Das Kapitel über Hoffnungslosigkeit und Selbstmordgefährdung liefert gute Argumente, die auch hilfreich sind, wenn man im eigenen Umfeld selbstmordgefährdete Menschen hat. Es liefert einiges an Stichworten, die überzeugen: "Depression ist eine Krankheit und wird nicht mit dem Tod bestraft", so der Autor und er fragt: "Wer oder was bestimmt den Wert eines Menschen und sein Recht zu leben?". Dass es trotzdem nicht ganz einfach ist, mit diesem Thema umzugehen, davon zeugen die Auszüge aus den Klientengesprächen. Der Autor liefert viele Hintergrundinformationen und belegt diese durch die anschaulichen und zahlreichen Fälle aus seiner Praxis. Die Methoden sind gut beschrieben und übersichtlich dargestellt, am Ende jedes Kapitels befindet sich eine Zusammenfassung. Die Mustertabellen, etwa für den Tagesplan oder das Protokoll dysfunktionaler Gedanken, können leicht aus dem Buch kopiert werden.
Bei der Fülle an Werkzeugen und Instrumenten tut man gut daran, sich erst mal einen Überblick zu verschaffen und die eine oder andere Technik auszuprobieren. Das gleiche gilt auch für den Text. Auch hier empfiehlt es sich, ein Thema oder einen Problembereich herausgreifen, der einen besonders anspricht oder der gerade akut ist. Der Text selbst ließe sich sicher noch prägnanter formulieren und manche Sätze und Absätze muss man mehrmals lesen, bis man weiß, was denn jetzt gemeint ist. Gute Ärzte sind eben nicht immer auch gute Autoren - vielleicht liegt es auch an der Übersetzung aus dem Amerikanischen. Die Darstellung und Gliederung im Buch ist nicht immer ganz klar und optimal - da sind andere Bücher aus dem Verlag übersichtlicher. Jedoch schmälert dies den Gesamtnutzen des Buches nicht - deshalb trotzdem 5 Sterne.

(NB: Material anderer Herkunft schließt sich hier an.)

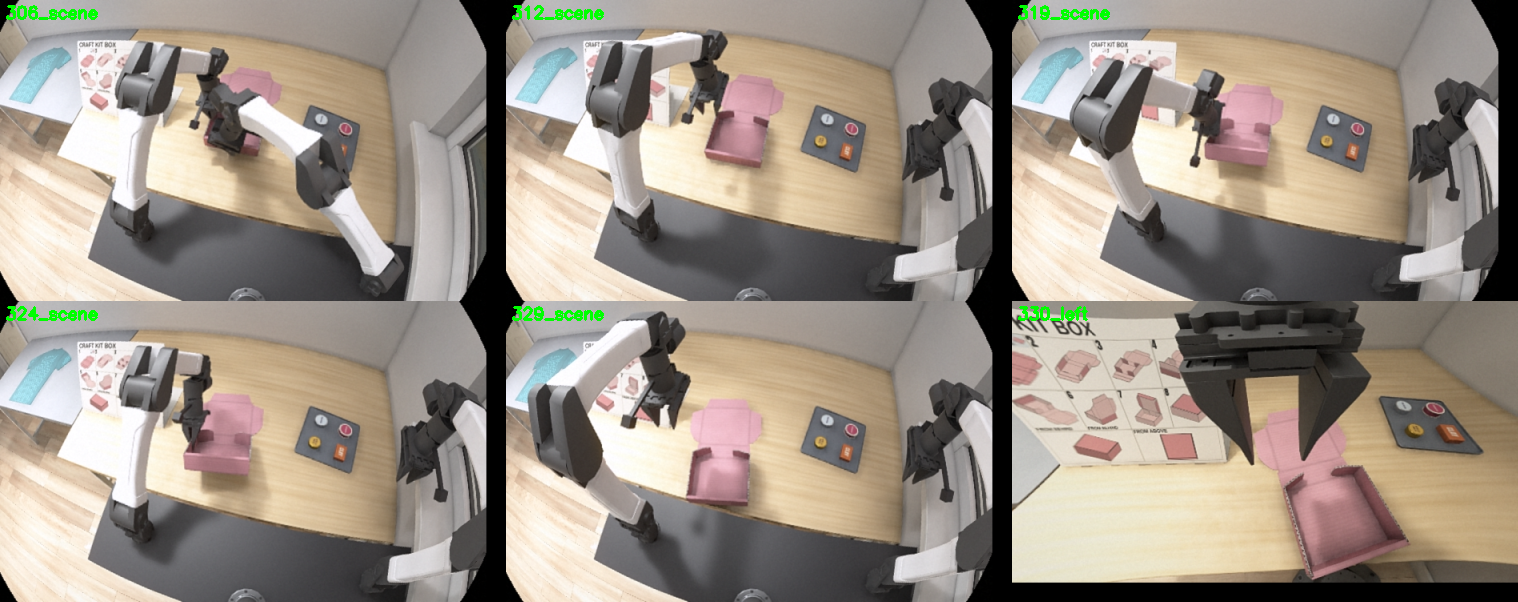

Fazit: Viele interessante Anregungen und wirksame Methoden, die auch für Menschen hilfreich sind, die nicht an einer Depression erkrankt sind, sondern die ihre Lebensqualität verbessern, ihr Selbstwertgefühl stärken und ihrem dysfunktionalen Denken auf die Schliche kommen möchten. Es richtet sich an Betroffene und Angehörige, an Ärzte, Therapeuten und andere Menschen in sozialen und pflegerischen Berufen.